Beyond PMTCT in Kenya

Women at Antenatal clinic

MAY 2009 — In Port Reitz District Hospital in Kenya's Kilindini District, pregnant women attending antenatal care (ANC) services are offered HIV testing with same-day results as a routine part of the service. Those who are HIV-positive are offered PMTC interventions and counseled on the benefits of chronic care for their health, and referred to the comprehensive care center (CCC) by a dedicated volunteer community health worker (or CHW). The counselors encourage the women, and assist them in disclosing their status to their spouses. The families are invited for testing and, as appropriate, enrolled into care and treatment. The CHW then provides follow-up to the community and encourages the women to deliver at the hospital.

Millenium challenge quoteThe comprehensive care, treatment and support offered includes cotrimoxazole to prevent opportunistic infections and fortified nutritional supplements to malnourished HIV-infected pregnant women, continuing for up to six months after they give birth.  The hospital and CHW have formed a peer support group for women who have undergone prevention of mother-to-child transmission (PMTCT) services to provide ongoing support. Groups meet twice monthly for psychotherapy. The CHWs are part of the home and community-based care (HCBC) program around the facility and provide that critical link between the health facility and community.
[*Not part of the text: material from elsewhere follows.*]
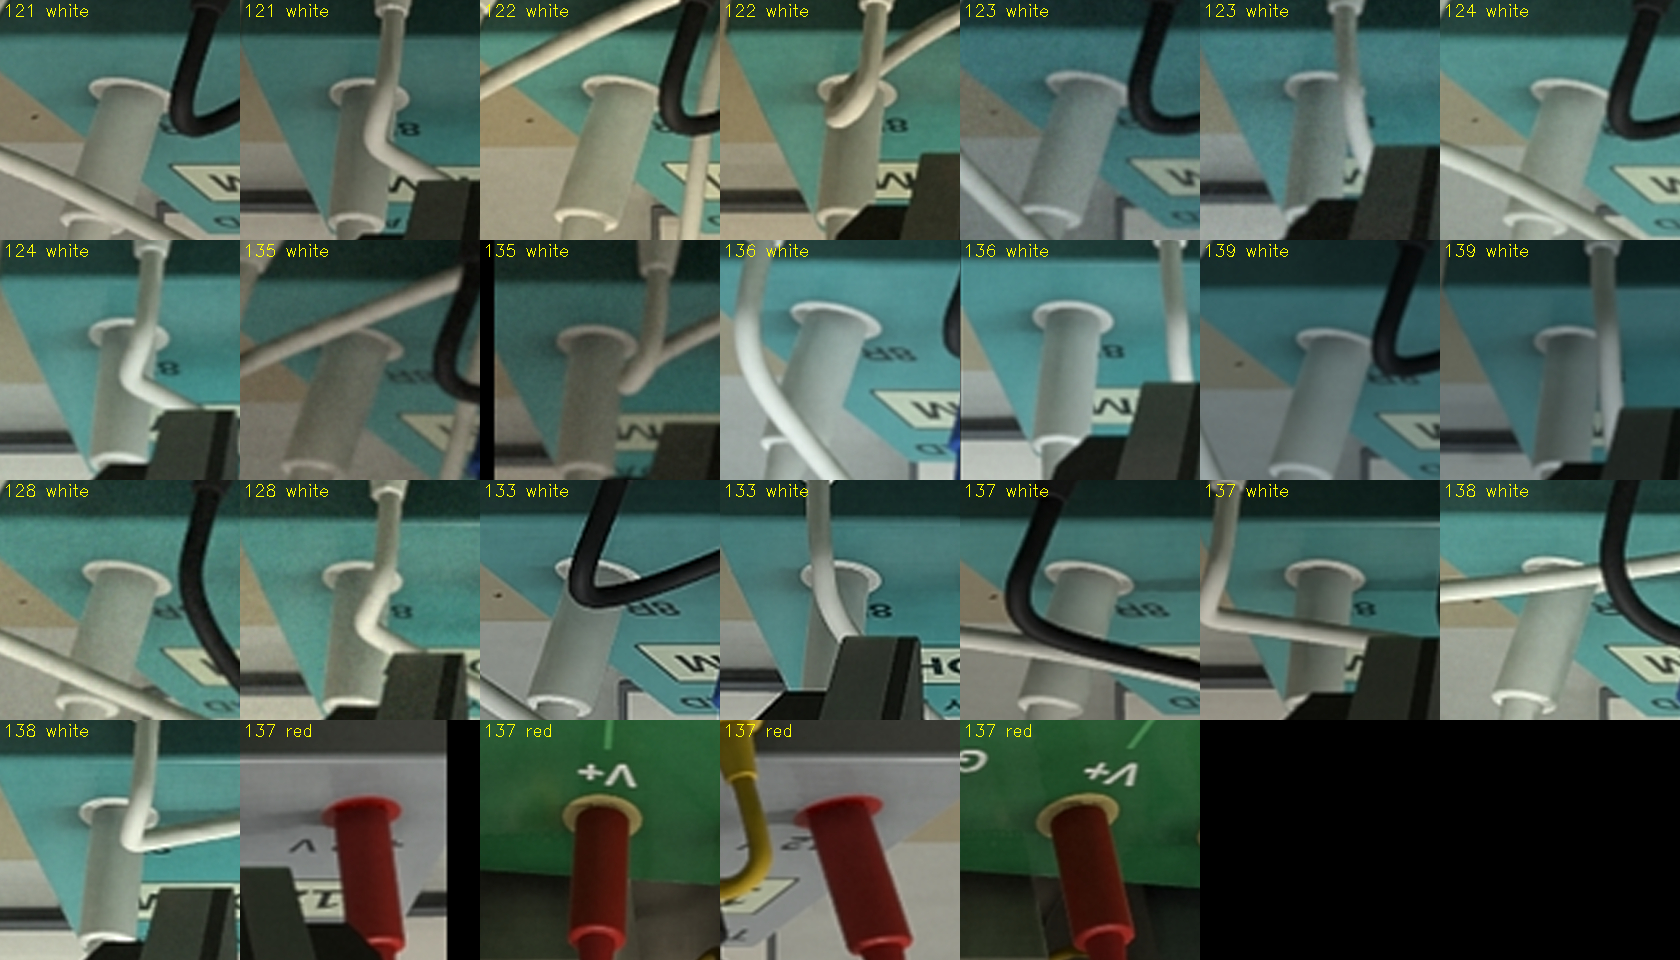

Since the CHW program began, there has been a marked improvement in follow-up visits from the mothers and babies for the first 18 months after delivery. In addition, uptake by mothers of antiretroviral drugs that prevent transmission of the virus to infants during birth has increased from the usual 4 percent to an almost unheard-of approximately 86 percent, well above the national average of approximately 56 percent. According to FHI Senior Technical Advisor Dr Gloria Sangiwa, "hospital staff are following the national guidelines to a T—and making the Millennium Development Goal of an HIV-free generation by 2015 look like a reality, not just a dream."

Related Story: Creating Opportunities for Male Involvement in PMTCT

PHOTO: Women attend an antenatal clinic at a Comprehensive Care Center in Nakuru. (Jim Daniels)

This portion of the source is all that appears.